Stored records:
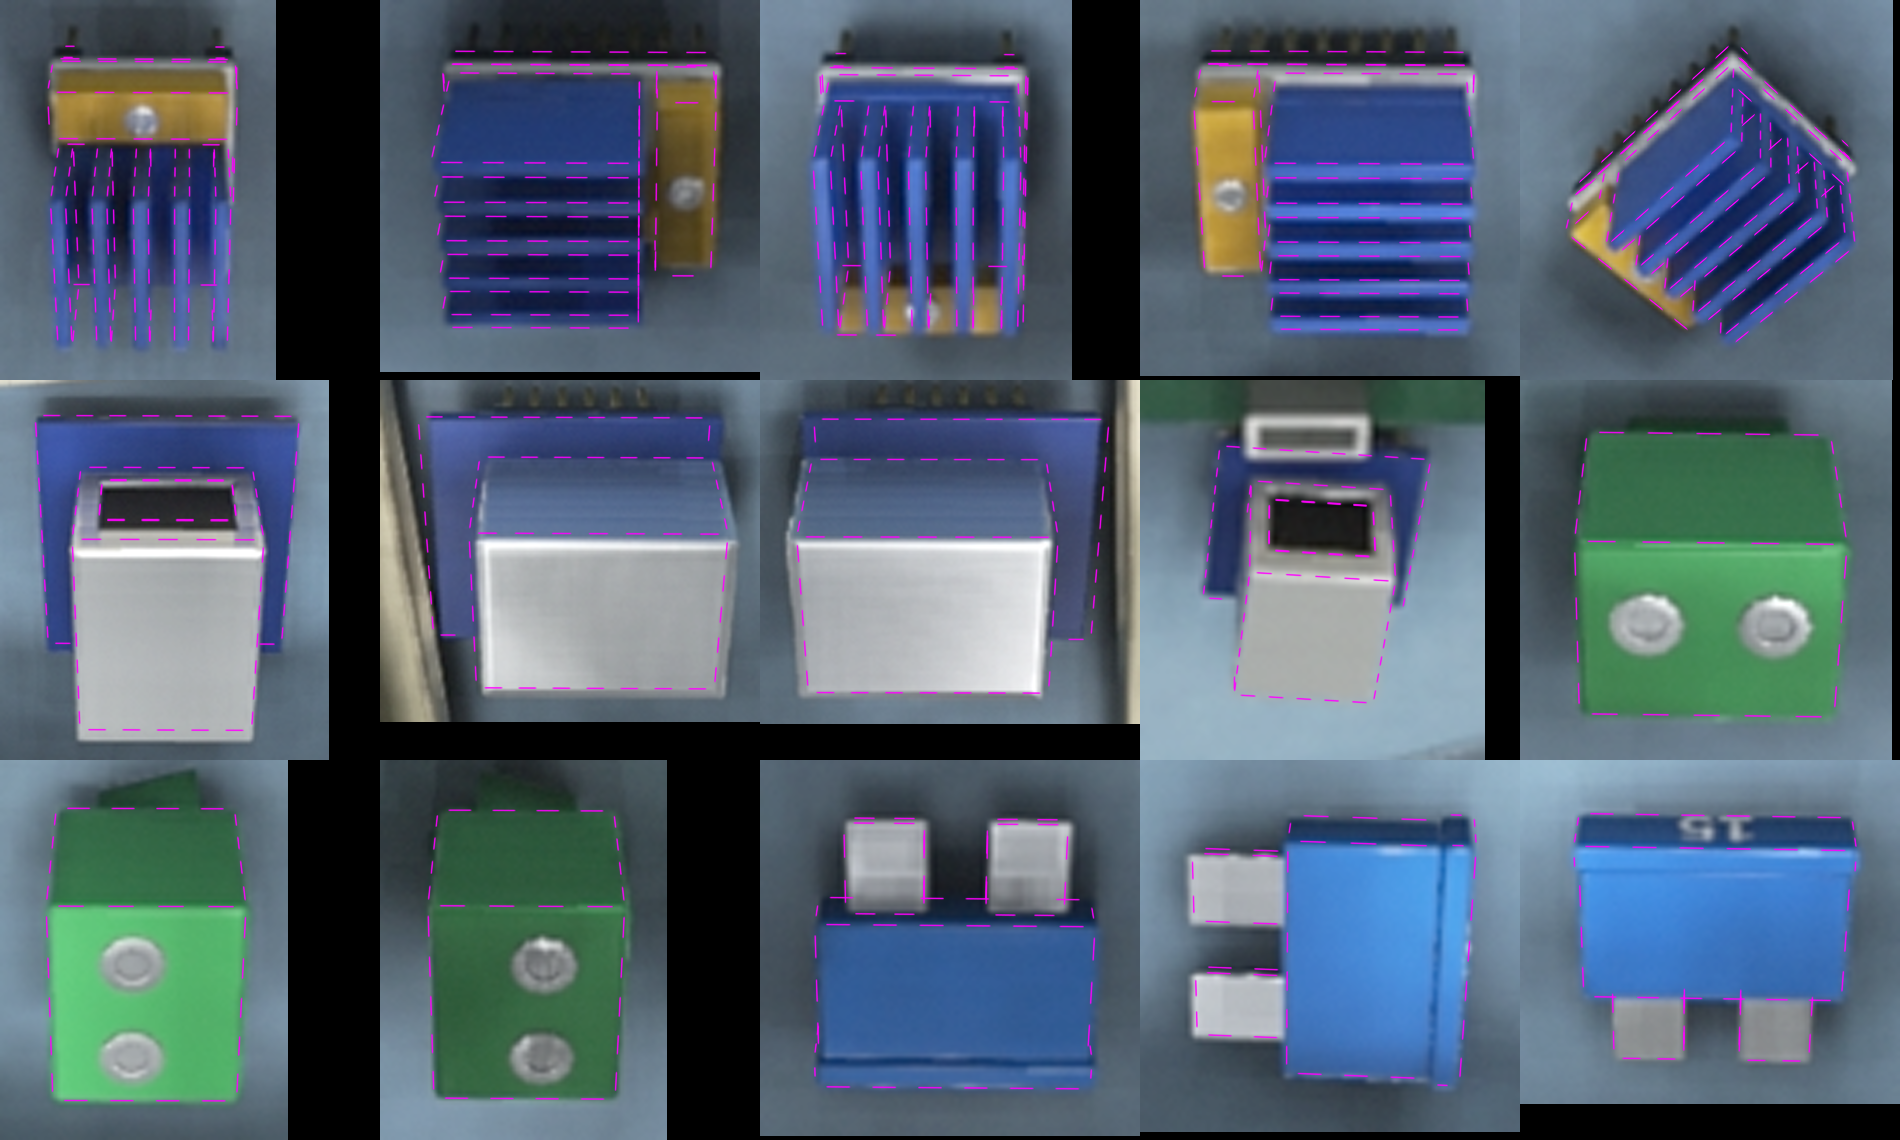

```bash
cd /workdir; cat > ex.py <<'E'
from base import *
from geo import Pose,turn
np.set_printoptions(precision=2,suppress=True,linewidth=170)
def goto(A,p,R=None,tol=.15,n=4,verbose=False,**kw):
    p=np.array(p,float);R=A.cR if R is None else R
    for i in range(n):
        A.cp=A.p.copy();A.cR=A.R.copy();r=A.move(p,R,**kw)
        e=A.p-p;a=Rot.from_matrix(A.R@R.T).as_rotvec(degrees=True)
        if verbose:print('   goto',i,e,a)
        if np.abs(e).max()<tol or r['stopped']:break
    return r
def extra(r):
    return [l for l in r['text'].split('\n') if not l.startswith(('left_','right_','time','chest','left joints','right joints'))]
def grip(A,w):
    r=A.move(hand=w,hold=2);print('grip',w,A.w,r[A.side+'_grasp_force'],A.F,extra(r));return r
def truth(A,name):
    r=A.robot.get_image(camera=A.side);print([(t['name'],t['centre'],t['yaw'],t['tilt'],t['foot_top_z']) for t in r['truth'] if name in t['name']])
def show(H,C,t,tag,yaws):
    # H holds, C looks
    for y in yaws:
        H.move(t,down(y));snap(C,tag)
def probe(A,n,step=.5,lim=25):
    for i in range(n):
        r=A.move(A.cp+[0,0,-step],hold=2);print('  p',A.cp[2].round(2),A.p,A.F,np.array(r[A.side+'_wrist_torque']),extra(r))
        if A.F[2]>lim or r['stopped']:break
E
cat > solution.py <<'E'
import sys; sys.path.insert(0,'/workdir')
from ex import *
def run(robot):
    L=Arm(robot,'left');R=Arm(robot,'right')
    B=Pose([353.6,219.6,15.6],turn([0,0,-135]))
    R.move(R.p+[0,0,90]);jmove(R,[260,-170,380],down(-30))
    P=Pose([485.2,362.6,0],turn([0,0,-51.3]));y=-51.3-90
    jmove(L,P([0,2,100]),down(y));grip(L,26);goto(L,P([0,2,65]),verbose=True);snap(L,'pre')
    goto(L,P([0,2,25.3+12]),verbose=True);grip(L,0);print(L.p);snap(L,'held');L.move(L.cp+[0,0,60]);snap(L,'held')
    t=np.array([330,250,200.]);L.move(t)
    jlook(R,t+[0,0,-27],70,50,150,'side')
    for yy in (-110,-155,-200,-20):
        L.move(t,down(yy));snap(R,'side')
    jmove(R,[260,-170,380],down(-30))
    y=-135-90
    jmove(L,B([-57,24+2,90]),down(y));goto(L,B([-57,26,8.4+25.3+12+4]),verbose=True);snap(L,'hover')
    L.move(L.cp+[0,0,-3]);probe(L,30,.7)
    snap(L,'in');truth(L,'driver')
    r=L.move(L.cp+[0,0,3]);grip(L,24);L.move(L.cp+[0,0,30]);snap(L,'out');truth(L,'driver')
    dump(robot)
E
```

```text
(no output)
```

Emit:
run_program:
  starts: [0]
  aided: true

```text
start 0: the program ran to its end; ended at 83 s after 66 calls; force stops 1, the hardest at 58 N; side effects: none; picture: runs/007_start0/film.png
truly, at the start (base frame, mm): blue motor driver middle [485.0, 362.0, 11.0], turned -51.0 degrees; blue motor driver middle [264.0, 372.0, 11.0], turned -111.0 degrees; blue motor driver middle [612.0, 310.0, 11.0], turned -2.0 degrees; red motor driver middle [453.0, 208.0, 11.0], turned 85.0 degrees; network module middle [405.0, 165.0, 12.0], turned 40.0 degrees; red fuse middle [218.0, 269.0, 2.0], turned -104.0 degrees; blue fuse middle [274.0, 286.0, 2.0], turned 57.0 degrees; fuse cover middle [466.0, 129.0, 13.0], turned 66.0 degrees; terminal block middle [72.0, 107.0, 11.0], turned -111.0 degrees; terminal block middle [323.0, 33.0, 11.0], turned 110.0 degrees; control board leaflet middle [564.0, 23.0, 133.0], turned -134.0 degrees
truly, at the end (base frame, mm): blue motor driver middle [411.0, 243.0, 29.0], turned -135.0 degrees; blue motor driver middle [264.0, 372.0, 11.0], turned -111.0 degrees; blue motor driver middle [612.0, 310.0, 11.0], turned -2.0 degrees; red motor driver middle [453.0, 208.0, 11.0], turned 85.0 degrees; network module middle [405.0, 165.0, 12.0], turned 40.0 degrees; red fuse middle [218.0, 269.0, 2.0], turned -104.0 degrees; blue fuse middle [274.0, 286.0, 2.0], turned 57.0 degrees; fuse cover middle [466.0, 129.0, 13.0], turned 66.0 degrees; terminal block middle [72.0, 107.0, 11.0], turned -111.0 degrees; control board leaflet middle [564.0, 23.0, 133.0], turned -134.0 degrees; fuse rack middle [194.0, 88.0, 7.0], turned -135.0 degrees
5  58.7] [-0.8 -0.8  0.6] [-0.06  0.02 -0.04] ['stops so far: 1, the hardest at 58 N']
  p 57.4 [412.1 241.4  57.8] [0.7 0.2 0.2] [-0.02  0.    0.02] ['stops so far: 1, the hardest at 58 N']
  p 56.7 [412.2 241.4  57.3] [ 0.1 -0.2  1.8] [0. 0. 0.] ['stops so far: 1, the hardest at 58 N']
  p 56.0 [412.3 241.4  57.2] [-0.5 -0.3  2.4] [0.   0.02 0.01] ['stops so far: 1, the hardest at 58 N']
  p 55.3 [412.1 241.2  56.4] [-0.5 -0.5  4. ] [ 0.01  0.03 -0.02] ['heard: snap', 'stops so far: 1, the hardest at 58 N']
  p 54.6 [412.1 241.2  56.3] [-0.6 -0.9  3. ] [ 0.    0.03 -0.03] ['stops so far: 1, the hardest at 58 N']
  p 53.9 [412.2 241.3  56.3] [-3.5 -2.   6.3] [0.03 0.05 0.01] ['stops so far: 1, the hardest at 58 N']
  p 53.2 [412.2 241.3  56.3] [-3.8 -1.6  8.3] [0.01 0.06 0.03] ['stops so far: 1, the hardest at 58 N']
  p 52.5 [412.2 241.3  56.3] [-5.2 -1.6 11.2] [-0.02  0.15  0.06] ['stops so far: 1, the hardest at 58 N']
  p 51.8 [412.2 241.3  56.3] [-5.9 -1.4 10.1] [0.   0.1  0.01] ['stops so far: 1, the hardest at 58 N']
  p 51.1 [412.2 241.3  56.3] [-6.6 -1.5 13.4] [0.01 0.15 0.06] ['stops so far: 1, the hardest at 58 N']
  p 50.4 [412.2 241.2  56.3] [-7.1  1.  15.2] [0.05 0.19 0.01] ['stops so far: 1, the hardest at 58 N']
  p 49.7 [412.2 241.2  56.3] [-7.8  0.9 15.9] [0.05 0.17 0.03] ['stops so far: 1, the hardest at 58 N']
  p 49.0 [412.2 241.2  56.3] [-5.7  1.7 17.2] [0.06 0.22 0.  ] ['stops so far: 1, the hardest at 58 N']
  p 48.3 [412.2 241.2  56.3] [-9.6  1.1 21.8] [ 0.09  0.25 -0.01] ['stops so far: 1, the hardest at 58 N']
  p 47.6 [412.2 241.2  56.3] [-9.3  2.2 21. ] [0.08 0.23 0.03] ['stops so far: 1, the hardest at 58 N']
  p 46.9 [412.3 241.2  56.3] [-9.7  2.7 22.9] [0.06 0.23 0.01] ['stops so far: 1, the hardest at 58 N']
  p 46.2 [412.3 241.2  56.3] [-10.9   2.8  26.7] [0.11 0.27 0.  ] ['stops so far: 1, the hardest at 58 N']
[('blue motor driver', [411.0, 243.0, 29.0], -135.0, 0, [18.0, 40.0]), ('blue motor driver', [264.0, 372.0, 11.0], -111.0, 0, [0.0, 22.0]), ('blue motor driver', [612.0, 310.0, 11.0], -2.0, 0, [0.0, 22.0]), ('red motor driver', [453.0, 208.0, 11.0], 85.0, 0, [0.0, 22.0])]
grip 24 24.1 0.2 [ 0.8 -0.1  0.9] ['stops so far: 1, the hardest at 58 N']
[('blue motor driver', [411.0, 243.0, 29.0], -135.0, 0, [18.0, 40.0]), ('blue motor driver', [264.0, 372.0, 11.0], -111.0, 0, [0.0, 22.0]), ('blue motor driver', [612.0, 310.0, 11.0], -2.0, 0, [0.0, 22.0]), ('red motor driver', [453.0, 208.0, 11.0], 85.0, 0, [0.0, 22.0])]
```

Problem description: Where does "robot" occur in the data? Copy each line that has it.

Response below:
    r=A.robot.get_image(camera=A.side);print([(t['name'],t['centre'],t['yaw'],t['tilt'],t['foot_top_z']) for t in r['truth'] if name in t['name']])
def run(robot):
    L=Arm(robot,'left');R=Arm(robot,'right')
    dump(robot)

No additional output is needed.